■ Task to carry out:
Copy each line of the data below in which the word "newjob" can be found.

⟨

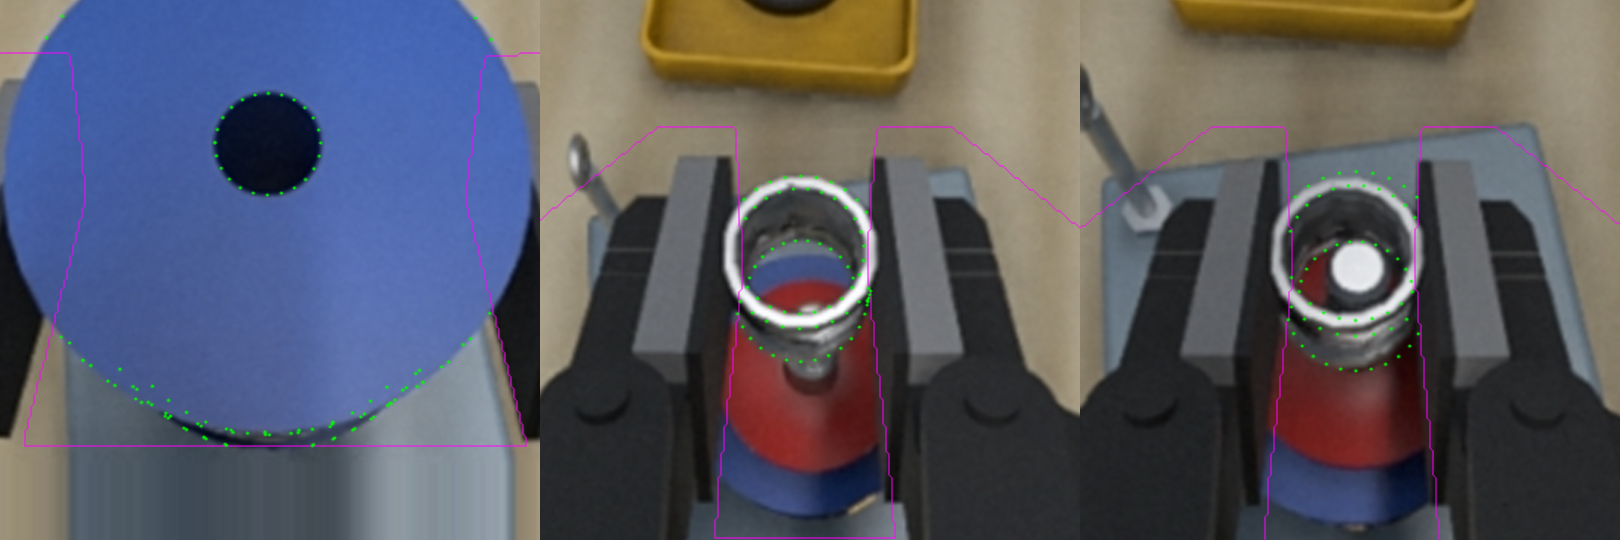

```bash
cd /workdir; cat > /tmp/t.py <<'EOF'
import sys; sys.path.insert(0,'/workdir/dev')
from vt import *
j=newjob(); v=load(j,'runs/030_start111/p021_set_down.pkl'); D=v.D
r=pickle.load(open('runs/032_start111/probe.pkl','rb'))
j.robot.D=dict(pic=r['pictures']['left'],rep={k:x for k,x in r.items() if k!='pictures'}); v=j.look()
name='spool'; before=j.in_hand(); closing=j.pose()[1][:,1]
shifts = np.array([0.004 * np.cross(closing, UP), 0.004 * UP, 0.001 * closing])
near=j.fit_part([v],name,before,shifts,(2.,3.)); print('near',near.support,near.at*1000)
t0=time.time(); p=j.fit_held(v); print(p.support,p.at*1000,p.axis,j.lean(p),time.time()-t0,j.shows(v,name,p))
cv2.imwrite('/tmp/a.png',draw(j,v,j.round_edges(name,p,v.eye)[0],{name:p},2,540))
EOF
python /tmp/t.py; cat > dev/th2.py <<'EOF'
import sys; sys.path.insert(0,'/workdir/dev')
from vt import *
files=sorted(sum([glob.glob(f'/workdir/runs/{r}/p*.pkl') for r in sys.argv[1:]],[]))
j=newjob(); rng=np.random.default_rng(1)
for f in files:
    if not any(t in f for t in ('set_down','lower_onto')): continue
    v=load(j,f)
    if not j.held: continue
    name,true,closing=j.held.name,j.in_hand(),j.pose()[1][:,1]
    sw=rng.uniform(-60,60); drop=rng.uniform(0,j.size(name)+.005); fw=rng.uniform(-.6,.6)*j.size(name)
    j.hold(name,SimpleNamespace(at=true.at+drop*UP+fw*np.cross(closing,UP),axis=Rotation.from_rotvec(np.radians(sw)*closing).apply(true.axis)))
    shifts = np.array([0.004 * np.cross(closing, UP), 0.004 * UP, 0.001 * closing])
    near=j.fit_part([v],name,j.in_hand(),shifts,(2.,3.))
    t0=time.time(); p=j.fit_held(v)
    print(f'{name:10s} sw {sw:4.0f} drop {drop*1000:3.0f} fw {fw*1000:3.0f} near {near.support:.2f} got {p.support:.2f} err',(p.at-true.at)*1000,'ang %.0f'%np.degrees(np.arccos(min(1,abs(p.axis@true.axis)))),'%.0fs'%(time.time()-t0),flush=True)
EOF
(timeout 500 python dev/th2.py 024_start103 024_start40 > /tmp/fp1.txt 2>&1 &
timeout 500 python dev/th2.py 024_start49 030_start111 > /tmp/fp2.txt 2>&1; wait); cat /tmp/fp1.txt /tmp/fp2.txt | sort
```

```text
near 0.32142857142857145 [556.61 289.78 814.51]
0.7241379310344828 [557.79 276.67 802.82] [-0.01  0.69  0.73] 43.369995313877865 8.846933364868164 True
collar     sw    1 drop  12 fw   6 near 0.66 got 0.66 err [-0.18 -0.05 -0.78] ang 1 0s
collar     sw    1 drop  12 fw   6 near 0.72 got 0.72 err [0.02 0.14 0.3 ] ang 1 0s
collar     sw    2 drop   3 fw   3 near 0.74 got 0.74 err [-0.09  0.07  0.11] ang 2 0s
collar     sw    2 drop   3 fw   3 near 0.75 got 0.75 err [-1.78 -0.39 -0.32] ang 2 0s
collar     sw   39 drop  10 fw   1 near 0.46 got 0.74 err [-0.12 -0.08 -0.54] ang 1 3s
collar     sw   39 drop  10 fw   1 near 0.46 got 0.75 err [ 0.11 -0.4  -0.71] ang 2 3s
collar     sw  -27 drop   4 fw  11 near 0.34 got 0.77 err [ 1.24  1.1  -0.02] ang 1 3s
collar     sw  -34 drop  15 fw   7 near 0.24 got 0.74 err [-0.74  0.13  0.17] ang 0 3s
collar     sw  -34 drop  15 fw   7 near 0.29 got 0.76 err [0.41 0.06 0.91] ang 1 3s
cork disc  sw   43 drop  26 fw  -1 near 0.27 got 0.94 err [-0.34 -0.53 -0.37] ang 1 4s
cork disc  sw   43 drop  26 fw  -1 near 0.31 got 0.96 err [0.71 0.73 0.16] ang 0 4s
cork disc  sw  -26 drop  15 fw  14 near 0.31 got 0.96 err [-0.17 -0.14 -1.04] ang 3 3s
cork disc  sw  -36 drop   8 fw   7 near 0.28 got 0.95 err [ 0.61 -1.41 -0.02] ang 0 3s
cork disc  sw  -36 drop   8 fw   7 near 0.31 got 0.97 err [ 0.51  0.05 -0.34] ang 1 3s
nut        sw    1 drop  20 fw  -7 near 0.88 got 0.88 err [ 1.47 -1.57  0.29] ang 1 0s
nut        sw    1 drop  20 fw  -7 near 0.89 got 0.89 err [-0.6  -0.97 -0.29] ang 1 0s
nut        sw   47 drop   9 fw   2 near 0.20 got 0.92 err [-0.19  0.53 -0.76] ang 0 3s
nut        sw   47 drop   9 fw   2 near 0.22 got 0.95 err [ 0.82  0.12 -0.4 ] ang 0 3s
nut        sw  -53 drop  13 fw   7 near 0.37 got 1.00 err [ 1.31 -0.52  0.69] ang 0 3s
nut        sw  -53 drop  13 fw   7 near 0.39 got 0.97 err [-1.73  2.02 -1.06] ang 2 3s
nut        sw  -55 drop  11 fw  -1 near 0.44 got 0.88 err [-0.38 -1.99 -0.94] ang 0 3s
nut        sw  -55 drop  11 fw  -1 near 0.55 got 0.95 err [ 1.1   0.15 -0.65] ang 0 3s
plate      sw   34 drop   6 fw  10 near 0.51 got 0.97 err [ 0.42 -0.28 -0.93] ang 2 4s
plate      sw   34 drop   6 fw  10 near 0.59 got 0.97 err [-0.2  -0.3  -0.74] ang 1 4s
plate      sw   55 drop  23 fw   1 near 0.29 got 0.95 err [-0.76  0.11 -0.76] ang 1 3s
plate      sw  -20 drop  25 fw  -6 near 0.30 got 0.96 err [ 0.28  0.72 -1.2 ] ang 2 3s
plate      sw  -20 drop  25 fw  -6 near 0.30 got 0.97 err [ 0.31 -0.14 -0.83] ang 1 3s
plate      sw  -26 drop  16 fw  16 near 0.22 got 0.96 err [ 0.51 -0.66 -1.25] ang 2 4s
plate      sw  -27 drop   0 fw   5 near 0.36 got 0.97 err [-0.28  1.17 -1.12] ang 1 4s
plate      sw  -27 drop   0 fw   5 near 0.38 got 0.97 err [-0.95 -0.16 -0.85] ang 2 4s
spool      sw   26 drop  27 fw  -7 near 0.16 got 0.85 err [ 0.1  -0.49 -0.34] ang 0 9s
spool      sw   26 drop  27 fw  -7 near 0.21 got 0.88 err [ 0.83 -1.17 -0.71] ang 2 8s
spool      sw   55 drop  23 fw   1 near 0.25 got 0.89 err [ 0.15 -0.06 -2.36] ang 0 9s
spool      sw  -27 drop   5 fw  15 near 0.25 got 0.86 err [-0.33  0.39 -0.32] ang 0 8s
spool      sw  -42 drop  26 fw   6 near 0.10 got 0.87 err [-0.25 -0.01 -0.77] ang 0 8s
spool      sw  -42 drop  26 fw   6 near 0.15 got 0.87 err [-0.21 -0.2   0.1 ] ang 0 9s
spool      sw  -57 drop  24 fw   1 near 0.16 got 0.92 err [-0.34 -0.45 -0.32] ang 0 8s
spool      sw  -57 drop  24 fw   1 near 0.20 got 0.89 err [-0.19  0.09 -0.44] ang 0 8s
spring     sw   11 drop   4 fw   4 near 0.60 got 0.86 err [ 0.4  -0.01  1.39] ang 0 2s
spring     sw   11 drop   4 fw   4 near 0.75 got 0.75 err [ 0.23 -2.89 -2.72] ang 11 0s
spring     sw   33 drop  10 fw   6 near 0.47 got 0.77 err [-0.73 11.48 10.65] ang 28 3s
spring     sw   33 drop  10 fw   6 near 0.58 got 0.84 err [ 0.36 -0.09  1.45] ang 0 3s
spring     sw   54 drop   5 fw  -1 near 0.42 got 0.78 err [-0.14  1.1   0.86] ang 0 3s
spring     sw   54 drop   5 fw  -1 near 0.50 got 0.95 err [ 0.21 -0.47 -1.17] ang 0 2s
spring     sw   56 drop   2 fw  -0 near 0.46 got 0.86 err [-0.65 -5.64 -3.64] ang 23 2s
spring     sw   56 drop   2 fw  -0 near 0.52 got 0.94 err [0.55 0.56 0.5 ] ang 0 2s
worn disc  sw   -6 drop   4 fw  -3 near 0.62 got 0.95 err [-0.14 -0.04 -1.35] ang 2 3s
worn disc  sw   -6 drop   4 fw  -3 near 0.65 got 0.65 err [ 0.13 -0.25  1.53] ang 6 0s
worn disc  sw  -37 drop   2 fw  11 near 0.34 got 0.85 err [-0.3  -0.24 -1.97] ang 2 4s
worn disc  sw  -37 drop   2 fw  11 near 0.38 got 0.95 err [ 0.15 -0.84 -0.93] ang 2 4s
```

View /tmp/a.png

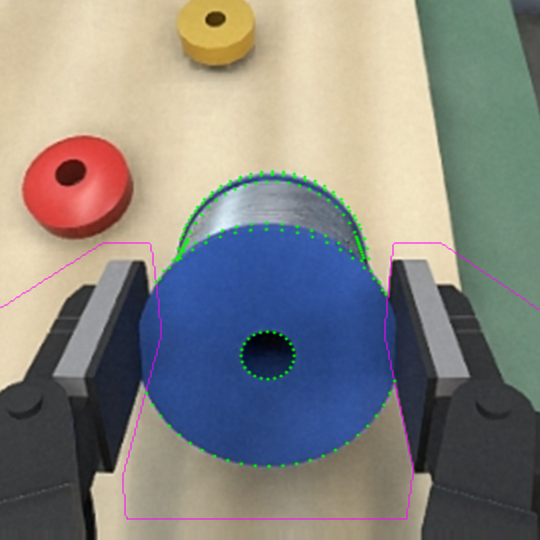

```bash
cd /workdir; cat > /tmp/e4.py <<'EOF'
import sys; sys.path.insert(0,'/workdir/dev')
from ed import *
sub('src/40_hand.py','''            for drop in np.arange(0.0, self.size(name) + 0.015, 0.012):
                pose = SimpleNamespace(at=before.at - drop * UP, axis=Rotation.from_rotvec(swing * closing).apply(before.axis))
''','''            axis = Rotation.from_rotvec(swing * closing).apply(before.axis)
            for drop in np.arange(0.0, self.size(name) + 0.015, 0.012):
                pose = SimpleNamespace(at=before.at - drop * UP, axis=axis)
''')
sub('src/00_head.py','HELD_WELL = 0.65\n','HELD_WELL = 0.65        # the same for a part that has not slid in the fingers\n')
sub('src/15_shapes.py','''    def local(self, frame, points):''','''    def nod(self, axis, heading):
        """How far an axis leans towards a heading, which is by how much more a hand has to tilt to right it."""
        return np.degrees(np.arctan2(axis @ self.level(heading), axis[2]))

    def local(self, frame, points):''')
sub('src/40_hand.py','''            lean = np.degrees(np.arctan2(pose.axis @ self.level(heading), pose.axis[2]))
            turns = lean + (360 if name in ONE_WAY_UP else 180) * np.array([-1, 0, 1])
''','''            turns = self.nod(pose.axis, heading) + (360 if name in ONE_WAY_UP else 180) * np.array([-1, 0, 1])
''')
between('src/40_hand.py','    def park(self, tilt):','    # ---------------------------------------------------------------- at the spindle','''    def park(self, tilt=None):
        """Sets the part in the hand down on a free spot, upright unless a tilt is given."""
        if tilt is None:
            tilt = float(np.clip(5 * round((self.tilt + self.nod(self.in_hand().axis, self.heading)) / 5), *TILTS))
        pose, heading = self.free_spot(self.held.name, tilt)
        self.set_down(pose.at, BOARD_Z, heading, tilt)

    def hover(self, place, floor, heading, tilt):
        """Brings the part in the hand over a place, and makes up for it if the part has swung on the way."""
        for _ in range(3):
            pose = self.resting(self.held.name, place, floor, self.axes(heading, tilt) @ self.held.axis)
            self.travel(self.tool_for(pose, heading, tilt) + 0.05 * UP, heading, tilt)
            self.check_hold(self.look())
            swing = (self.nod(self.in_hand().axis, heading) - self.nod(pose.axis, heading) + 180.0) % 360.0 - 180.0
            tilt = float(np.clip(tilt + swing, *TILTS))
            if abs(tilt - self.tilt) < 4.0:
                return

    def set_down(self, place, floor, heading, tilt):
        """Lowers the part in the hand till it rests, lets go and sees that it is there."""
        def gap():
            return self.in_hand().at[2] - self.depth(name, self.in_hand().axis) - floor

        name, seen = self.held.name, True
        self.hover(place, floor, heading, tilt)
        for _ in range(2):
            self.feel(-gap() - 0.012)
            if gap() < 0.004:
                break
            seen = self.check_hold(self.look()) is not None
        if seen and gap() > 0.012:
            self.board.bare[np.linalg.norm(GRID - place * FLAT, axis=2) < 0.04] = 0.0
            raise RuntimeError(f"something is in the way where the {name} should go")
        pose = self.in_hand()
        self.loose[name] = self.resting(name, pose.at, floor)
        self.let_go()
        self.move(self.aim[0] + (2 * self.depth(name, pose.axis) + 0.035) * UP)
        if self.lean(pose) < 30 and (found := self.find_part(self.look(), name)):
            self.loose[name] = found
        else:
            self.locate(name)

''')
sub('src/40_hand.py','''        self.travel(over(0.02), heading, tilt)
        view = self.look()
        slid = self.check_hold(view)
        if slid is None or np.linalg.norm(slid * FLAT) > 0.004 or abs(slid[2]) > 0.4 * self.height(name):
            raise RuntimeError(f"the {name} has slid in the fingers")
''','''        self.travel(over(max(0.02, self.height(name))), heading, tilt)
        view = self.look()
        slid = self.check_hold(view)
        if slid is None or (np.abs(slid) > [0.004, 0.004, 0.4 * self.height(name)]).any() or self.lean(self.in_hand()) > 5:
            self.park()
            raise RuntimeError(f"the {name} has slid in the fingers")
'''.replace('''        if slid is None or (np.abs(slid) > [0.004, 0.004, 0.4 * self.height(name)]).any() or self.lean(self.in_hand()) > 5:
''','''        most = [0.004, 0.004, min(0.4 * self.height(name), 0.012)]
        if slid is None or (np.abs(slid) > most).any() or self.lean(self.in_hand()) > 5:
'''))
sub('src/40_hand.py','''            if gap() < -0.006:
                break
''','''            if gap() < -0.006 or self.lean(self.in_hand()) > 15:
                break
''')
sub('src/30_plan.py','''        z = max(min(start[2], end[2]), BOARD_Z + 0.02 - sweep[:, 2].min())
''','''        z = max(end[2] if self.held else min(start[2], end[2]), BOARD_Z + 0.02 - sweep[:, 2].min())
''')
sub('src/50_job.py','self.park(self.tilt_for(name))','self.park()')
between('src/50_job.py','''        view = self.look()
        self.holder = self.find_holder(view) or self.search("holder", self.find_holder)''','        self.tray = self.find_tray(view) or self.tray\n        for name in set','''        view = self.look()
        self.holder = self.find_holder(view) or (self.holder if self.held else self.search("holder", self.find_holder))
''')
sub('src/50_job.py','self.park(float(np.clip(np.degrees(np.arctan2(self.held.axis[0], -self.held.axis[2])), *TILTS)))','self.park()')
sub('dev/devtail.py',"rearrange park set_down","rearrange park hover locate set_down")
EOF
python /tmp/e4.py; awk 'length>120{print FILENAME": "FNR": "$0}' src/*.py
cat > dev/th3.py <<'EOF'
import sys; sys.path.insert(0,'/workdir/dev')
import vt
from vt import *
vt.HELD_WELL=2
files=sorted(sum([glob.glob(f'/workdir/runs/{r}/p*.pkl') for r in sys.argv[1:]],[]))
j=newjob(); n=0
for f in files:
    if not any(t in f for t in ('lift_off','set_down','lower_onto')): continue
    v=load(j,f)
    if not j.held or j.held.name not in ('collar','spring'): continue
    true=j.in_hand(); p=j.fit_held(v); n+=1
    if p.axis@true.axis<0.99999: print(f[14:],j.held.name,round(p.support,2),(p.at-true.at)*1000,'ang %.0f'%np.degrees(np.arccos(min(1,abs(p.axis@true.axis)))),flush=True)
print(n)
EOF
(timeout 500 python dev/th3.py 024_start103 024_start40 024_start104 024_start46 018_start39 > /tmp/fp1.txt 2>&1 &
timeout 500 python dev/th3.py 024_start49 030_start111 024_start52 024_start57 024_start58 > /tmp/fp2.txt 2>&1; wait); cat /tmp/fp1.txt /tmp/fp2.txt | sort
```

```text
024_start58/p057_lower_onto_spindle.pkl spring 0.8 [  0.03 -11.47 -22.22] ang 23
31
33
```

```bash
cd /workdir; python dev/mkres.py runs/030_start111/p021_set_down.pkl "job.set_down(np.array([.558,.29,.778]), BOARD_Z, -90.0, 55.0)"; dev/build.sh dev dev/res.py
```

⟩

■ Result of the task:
j=newjob(); v=load(j,'runs/030_start111/p021_set_down.pkl'); D=v.D
j=newjob(); rng=np.random.default_rng(1)
j=newjob(); n=0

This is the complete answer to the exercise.